Ensalada de langostinos y fresas

20. 09. 2009


Seguro que todos conocéis el dicho ese de “si la vida te da limones, haz limonada”. Bueno, hoy la vida me dio una hermosa lechuga y un puñado de fresas, y se me ocurrió preparar una ensalada con unos langostinos cocidos que habían hecho ya del congelador su hábitat natural. Así quedó esta receta tan sencilla y a la vez tan rica. ¡Y encima ligera!

Ingredientes:

½ lechuga iceberg
120gm de fresas
14 langostinos cocidos
1Cd aceite de oliva
1ct vinagre de Jerez reserva
sal

Preparación:

Lavar la lechuga y escurrirla muy bien. Trocearla con las manos y repartirla en dos platos llanos.

Pelar los langostinos y colocar en el centro de cada plato siete colas, de pie y formando un círculo.

Lavar las fresas y secarlas muy cuidadosamente. Repartirlas entre las ensaladas.

Aderezar las ensalada con un pellizquito de sal y el vinagre y el aceite ambos en spray

Notas dieta Weight Watchers (dieta WW o dieta de los puntos):

Con el spray se usa menos aceite, no obstante voy a hacer los cálculos contando una cucharada repartida en dos plato. Los langostinos dependerán de su tamaño, evidentemente, pero ya sabéis que con la  Flexi+18 puedes comer los que quieras (es un decir) por 3 puntos. Los que empleé yo no eran grandes, pesaban ya pelados 270gm, así que en base a esto cada ensalada me ha salido por 3,5 puntos.

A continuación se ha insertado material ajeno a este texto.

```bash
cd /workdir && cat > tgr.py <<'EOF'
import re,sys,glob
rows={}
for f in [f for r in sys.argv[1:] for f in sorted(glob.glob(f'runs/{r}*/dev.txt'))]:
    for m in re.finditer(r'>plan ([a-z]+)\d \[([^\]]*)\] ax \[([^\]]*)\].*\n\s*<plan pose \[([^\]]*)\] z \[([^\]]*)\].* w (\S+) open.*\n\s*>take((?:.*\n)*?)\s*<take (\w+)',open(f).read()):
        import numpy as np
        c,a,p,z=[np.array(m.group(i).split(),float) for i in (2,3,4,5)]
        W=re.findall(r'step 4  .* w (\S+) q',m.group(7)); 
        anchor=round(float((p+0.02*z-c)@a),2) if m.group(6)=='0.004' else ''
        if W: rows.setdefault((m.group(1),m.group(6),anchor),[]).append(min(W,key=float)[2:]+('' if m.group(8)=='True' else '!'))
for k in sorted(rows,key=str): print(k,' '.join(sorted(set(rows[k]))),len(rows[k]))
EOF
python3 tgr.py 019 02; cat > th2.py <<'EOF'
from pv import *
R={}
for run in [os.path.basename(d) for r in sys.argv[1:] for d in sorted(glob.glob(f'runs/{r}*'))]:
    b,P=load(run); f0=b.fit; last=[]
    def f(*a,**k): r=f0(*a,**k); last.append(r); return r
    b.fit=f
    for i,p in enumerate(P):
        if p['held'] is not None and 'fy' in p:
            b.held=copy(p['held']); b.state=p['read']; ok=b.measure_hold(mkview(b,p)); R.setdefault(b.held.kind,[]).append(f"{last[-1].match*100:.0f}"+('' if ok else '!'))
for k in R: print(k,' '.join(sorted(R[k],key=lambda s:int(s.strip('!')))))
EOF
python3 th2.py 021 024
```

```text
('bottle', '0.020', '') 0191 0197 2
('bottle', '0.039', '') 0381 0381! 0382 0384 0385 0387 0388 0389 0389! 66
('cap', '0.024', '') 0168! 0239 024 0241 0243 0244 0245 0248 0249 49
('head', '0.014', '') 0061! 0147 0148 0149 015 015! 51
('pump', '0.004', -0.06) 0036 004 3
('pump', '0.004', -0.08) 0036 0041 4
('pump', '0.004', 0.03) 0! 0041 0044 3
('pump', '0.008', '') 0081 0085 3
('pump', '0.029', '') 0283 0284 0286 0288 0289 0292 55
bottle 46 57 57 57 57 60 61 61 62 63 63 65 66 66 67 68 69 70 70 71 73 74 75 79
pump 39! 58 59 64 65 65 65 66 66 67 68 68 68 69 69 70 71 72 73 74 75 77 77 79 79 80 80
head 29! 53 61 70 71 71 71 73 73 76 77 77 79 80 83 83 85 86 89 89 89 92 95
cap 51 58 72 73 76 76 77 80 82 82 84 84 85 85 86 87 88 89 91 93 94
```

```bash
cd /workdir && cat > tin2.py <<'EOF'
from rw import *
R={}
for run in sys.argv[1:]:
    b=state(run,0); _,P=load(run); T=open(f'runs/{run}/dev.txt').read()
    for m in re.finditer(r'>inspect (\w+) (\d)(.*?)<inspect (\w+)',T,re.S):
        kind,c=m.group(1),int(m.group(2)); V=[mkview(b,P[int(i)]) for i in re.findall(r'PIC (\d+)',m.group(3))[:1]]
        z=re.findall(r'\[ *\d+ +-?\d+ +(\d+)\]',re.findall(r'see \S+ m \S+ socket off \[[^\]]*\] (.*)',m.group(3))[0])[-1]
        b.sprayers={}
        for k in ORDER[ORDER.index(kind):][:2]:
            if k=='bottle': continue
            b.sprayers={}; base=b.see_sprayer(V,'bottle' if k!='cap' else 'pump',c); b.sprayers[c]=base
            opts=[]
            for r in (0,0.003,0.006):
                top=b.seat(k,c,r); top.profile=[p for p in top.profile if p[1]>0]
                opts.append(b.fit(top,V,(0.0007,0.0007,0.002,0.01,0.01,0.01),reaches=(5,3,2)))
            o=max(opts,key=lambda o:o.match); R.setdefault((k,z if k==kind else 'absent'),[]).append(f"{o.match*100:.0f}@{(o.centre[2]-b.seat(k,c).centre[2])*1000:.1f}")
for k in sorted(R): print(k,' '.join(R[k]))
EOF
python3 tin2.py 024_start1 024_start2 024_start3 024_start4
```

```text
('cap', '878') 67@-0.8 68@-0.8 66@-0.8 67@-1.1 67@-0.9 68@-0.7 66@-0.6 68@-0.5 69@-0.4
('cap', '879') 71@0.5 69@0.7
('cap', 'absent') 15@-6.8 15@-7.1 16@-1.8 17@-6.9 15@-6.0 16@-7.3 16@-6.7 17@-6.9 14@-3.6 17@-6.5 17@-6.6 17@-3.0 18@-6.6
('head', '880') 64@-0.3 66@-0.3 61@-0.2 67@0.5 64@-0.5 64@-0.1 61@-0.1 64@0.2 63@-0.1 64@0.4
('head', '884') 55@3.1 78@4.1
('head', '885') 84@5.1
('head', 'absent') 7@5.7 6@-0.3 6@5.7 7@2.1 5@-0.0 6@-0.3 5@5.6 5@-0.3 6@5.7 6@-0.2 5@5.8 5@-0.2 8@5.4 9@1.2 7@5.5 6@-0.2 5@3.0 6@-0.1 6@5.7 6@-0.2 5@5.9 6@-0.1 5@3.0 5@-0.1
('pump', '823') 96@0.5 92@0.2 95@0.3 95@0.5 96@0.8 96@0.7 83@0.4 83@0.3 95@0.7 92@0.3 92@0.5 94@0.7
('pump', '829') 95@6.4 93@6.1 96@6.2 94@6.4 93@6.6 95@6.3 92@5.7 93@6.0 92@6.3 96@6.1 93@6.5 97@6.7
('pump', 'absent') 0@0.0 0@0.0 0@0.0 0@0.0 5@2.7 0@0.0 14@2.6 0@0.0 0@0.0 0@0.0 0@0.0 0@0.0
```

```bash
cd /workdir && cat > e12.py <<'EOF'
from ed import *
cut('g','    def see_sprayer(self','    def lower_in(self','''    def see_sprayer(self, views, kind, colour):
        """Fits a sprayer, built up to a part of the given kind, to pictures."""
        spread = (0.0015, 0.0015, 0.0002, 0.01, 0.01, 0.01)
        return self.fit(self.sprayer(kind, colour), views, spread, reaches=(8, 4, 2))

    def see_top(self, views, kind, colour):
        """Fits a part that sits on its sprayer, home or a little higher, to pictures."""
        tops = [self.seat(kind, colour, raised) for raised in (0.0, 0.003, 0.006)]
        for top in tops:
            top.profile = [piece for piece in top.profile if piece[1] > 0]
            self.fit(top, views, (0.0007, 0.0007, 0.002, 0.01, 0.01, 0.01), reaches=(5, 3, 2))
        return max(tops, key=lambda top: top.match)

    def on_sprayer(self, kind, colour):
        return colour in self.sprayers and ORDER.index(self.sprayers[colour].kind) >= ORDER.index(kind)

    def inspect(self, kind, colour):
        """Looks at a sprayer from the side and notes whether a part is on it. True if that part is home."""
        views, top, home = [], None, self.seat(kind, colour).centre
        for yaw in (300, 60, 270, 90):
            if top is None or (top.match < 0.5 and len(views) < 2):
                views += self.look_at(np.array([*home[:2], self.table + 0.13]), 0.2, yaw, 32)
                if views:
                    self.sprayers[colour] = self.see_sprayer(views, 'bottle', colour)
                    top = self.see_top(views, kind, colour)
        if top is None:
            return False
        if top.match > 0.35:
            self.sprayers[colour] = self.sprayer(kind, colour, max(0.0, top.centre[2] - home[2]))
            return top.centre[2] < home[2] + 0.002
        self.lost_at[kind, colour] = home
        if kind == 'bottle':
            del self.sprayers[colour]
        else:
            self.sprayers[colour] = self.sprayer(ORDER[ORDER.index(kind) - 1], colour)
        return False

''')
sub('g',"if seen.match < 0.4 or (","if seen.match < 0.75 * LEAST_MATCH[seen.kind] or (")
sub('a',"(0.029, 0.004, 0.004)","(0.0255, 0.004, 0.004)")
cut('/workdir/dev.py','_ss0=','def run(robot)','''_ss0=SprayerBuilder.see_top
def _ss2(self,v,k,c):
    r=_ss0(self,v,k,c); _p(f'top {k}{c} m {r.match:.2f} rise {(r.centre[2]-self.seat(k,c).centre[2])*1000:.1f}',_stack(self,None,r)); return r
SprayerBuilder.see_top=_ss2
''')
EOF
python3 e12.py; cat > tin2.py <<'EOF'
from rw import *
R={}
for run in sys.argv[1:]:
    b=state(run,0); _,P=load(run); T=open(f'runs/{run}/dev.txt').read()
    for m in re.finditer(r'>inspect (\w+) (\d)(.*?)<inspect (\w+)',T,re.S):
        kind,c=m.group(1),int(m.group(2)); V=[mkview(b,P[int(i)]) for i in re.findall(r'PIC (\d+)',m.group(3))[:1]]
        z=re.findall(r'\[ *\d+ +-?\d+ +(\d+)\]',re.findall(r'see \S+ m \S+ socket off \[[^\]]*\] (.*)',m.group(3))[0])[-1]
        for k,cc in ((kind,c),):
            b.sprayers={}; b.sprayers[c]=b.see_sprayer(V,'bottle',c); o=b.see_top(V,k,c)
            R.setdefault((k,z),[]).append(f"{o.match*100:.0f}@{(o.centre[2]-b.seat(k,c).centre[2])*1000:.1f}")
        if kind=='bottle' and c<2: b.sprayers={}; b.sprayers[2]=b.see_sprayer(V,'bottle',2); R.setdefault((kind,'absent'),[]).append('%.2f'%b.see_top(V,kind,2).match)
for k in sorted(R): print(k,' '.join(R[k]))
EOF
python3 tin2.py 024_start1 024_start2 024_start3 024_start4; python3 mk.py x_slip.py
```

Diario de una mujer sencilla (19-9-09)

19. 09. 2009


Para Hoy (19-9-2009)
Afuera de mi ventana… el cielo de un azul intenso  salpicado de nubes densas grisáceas.
Estoy pensando… en lo difícil que es enfrentarse a algo con impotencia.
De los lugares donde aprendemos… de tantas personas que uno va encontrando por el camino.
Me siento agradecida por… que al final no ha sido tan grave la cosa.
Desde la cocina… el horno encendido y un olorcillo… ummm…
Que traigo puesto… pantalón deportivo gris, camiseta azul de manga larga, zapatillas de andar por casa.
Estoy leyendo… tengo que empezar lectura, no sé cuál cogeré.
Lo que espero… que la salud vuelva a quienes la han perdido.
Estoy creando… nada en particular.
Estoy escuchando… el ventilador del ordenador, el teclear, pájaros en la calle.
Por toda la casa… se respira el final del verano.
Una de mis cosas favoritas… ¡El Otoño!
Algunos planes para el fin de la semana… descansar y recuperarse.
Aquí está una foto que pensé compartirles: lechugas iceberg de la huerta, nada que ver con las iceberg de la tienda, ni en textura ni en sabor. Otro mundo.